Serdar Denktaş’ın 3 gün önceki duruşu da 3 gün sonraki duruşu da aynı iken Sayın Arıklı neden bu kararı alırken ani ve fevri davranarak beyanat vermiş anlamış değilim.
DP-UG Genel Başkanı Serdar Denktaş bir televizyon programında vermiş olduğu beyanatta Genel Sekreterlik görevine yakıştırdığı adayı açıklamıştı. Yani Serdar Denktaş, aklındaki ve gönlündeki aday olan Hasan Taçoy’un adını zikretmiş ve açık konuşmuştu. Tabi bu beyanat DP’lilerin çok da hoşuna giden bir beyanat olmadı. İşte tam da bu noktada Serdar Denktaş’ın yaptığı açıklama parti içinde huzursuzlukların başlamasına neden oldu.
DP’nin mihenk taşlarından olan ve yıllarca DP’nin kahrını çeken iki isim, Erhan Arıklı ve Fikri Ataoğlu Serdar Denktaş’a gücendi. Hatta Sayın Arıklı gücenmekle kalmadı bu konuda Serdar Denktaş’ın yanlış yaptığını dile getirerek yazılı birtakım açıklamalarda da bulundu.

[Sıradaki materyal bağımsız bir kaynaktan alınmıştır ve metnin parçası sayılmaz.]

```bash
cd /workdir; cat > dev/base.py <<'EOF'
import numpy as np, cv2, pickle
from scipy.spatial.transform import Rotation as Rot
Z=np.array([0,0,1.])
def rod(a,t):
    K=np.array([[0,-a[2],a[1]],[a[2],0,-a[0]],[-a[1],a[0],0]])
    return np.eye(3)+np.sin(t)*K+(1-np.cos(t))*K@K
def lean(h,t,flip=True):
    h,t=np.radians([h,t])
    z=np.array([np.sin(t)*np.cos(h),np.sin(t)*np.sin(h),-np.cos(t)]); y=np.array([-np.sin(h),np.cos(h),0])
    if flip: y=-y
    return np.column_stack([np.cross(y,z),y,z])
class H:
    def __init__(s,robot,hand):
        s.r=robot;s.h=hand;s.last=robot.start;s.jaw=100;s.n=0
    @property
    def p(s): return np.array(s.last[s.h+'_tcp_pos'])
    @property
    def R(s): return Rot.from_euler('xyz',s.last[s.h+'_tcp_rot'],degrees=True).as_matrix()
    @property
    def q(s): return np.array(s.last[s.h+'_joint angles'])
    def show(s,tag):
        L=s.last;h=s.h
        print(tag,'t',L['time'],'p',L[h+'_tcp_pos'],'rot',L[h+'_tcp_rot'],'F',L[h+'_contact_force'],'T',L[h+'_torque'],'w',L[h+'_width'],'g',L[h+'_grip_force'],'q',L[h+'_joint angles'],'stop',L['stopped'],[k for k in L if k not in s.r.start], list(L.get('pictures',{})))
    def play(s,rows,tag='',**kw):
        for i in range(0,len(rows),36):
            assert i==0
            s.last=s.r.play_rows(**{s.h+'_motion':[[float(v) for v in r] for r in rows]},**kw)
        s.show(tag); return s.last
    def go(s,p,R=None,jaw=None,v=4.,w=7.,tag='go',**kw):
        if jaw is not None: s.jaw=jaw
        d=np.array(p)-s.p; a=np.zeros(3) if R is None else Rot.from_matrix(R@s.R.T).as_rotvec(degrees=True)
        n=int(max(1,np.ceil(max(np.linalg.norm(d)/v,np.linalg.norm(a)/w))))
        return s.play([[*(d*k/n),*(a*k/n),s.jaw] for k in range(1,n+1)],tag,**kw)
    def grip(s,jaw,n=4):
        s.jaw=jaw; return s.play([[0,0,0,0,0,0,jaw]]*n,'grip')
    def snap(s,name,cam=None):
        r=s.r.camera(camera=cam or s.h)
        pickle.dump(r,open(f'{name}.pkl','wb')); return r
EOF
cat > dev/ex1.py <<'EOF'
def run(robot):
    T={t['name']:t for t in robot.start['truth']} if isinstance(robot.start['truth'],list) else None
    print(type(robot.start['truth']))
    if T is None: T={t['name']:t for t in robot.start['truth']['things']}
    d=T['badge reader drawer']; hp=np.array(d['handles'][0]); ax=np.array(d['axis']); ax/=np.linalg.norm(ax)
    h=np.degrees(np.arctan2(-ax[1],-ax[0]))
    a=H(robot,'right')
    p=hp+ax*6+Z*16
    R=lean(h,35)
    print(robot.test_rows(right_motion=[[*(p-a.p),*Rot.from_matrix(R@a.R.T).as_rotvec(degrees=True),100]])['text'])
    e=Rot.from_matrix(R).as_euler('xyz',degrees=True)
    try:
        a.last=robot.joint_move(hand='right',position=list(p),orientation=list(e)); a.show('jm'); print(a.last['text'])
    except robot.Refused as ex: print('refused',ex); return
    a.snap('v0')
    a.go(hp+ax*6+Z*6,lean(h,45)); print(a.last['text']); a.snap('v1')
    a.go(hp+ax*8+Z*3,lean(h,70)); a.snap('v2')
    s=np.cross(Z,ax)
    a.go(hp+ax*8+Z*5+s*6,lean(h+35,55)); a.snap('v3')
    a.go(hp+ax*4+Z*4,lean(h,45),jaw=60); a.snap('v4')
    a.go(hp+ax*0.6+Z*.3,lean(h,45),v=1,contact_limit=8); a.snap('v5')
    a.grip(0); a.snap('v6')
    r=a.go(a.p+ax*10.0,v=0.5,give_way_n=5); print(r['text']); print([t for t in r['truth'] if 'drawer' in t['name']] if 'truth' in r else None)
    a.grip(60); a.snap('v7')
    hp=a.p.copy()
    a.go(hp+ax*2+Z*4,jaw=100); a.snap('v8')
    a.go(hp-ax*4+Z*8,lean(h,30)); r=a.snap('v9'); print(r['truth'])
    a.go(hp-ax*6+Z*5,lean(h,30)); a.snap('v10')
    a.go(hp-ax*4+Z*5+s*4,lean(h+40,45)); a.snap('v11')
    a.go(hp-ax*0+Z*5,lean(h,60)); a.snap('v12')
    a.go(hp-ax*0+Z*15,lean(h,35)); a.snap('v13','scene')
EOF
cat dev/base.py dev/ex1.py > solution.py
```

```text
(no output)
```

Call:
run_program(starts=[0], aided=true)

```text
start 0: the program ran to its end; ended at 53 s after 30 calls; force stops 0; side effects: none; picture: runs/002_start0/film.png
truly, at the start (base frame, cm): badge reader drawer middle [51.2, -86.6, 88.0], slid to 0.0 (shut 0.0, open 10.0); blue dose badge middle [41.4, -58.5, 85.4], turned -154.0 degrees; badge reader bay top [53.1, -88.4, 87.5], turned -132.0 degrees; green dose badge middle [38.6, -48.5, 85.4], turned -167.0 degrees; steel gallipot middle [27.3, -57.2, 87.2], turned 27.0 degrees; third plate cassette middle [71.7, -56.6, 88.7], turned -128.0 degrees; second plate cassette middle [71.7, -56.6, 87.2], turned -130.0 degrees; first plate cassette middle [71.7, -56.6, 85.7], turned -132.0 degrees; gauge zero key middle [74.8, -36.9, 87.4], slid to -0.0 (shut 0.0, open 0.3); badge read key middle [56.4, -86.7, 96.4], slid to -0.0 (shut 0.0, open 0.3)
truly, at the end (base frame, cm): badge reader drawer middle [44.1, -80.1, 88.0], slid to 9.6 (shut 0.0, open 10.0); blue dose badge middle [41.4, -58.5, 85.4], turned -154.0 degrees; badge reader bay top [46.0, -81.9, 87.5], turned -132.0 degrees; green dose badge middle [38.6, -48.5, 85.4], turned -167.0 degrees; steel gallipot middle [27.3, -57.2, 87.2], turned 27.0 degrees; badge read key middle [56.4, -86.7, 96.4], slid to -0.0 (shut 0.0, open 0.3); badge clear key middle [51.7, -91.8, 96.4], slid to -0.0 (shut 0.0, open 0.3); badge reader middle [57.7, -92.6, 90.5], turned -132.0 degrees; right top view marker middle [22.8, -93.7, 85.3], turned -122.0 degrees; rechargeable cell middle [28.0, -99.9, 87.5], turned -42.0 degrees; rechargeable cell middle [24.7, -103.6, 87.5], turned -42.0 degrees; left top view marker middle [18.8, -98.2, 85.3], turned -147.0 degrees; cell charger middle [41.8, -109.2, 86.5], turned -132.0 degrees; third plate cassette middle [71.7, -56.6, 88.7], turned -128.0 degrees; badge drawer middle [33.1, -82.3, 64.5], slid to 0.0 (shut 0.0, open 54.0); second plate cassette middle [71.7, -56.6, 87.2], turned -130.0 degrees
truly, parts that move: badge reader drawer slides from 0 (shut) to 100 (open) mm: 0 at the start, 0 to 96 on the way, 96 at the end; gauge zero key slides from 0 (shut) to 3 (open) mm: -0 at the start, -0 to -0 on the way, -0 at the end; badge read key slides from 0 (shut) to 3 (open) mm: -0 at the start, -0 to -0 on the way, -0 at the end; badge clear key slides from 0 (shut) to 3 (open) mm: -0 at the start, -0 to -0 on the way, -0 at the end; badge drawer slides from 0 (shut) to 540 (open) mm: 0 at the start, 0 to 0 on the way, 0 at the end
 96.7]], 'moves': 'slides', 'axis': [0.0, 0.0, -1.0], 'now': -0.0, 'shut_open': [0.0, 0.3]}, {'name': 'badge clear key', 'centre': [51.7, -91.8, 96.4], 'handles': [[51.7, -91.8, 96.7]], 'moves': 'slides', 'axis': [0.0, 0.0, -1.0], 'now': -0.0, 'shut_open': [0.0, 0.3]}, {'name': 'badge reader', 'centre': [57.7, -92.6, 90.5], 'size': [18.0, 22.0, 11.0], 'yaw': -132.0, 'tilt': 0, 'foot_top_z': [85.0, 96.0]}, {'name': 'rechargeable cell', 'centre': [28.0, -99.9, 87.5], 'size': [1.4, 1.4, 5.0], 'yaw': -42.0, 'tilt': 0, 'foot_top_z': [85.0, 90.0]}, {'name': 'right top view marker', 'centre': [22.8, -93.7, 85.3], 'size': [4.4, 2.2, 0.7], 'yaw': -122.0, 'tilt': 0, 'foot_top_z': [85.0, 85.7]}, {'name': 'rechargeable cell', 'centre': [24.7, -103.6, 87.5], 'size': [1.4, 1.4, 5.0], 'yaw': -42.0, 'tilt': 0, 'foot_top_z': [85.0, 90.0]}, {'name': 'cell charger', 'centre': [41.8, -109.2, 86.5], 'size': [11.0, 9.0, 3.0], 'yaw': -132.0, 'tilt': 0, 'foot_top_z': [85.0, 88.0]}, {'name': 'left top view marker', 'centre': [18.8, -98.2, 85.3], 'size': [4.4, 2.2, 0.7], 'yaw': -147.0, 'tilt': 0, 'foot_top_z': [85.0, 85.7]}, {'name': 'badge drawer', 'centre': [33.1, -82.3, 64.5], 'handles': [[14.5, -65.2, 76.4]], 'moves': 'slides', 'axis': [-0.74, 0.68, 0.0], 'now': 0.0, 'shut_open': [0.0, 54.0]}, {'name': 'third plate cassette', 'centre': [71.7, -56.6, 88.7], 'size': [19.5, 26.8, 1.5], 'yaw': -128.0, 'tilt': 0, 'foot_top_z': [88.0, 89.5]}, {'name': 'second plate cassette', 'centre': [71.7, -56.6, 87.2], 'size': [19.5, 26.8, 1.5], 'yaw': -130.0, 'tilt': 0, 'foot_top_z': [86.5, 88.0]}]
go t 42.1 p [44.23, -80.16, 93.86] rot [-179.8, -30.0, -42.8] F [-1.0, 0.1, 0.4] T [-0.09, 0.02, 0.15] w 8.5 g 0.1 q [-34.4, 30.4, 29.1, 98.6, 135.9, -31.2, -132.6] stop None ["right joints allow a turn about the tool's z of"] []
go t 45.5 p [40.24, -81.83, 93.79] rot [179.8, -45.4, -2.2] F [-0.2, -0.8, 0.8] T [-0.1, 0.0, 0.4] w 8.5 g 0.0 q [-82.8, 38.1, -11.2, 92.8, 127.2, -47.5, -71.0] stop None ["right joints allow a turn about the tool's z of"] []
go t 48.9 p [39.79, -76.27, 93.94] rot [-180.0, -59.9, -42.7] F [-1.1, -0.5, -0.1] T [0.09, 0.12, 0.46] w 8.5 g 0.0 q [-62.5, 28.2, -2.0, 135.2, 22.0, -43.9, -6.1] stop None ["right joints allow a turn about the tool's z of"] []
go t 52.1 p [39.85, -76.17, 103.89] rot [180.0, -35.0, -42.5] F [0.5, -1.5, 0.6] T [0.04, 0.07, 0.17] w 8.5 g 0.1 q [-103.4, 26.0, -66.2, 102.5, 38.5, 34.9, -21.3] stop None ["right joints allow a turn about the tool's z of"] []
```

Peki, Gazimağusa’dan Fikri Ataoğlu ve Lefkoşa’dan Erhan Arıklı neden Serdar Denktaş’ın gönlündeki isimler değildi? Ya da neden onları hiçe sayarak bir anda Hasan Taçoy ismini öne çıkarmıştı? İşte bunun cevabı Sayın Arıklı’nın bildiği fakat kabul etmek istemediği cevaptı.
Hasan Taçoy, kurultay boyunca büyük bir çaba sarf ederek Serdar Denktaş için çalıştı. DP’nin UG ile birleşmesinde aktif görev üstlendi. Bugün 8 kişinin varlığı ile büyük bir güç olan DP-UG, hükümet ortağı oldu. Yani esas adam rolünü üstlenerek, büyük çabalarla DP-UG’yi aile yapmak için çırpınan isim Hasan Taçoy oldu. İşte bu sebepten dolayı Serdar Denktaş Hasan Taçoy’a duyduğu vefa borcu altında kalmak istemedi. Adaletli olmak adına kendi partisinin has adamlarını küstürmeyi göze alarak, Hasan Taçoy ismini öne çıkardı. Sayın Denktaş kurultayda kendisi için çalışan Hasan Taçoy’un adını öne çıkarmamış olsaydı, Hasan Taçoy’a karşı siyasi ihanet içerisinde olduğu imajı yaratılacaktı. Denktaş bunu göze almadı. Ve tereddüt etmeden aklındaki ismi açıkladı.
İşte bu sebepten dolayı kurultay esnasında tüm kartlarını açık oynayarak Serdar Denktaş’ın gücüne güç katan Hasan Taçoy’un adını söylemek zorundaydı. Genel Sekreterlik görevine Erhan Arıklı ve Fikri Ataoğlu gibi Hasan Taçoy da talip olacaktı.
Siyasette “küsmek” olmaz.
Bugün seçilmeyeceğine garanti gözü ile bakan Erhan Arıklı geri adım atmıştır. Halbuki bu yarışta kazanmak olacağı gibi kaybetmek de olacaktır. Hasan Taçoy’un kazanma ihtimali olduğu kadar kaybetme ihtimali de varken Sayın Arıklı neden yenilgiyi başlamadan kabullenmiştir orasını bilemem ama sırf Denktaş’ın beyanatından dolayı geri adım atmasıyla tamamıyla apolitik bir duruştur.’’ İşte DP-UG’nin neden bugün bu durumda olduğu ortadadır.